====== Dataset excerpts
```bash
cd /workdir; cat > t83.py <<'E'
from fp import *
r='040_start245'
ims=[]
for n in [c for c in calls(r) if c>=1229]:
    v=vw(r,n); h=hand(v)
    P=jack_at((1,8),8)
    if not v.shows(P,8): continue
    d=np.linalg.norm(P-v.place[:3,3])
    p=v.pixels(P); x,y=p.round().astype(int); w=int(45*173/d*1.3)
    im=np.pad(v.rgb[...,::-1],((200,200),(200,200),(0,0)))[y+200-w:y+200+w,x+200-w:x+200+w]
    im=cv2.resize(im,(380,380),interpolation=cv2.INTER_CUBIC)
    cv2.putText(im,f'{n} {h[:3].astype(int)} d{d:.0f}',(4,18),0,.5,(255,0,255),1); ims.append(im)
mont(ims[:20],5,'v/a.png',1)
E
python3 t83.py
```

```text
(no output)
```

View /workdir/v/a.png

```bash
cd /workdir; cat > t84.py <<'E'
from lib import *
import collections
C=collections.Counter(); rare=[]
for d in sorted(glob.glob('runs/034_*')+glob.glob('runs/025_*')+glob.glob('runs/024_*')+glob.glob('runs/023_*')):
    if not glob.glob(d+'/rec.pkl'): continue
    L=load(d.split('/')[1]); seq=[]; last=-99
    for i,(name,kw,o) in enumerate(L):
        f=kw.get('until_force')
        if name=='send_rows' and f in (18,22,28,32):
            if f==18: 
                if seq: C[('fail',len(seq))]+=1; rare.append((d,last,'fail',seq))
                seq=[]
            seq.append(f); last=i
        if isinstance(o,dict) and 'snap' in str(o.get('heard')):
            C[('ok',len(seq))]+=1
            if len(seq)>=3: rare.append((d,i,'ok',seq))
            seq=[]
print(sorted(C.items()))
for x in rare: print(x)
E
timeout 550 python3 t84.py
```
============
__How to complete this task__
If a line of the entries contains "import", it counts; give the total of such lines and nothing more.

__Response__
3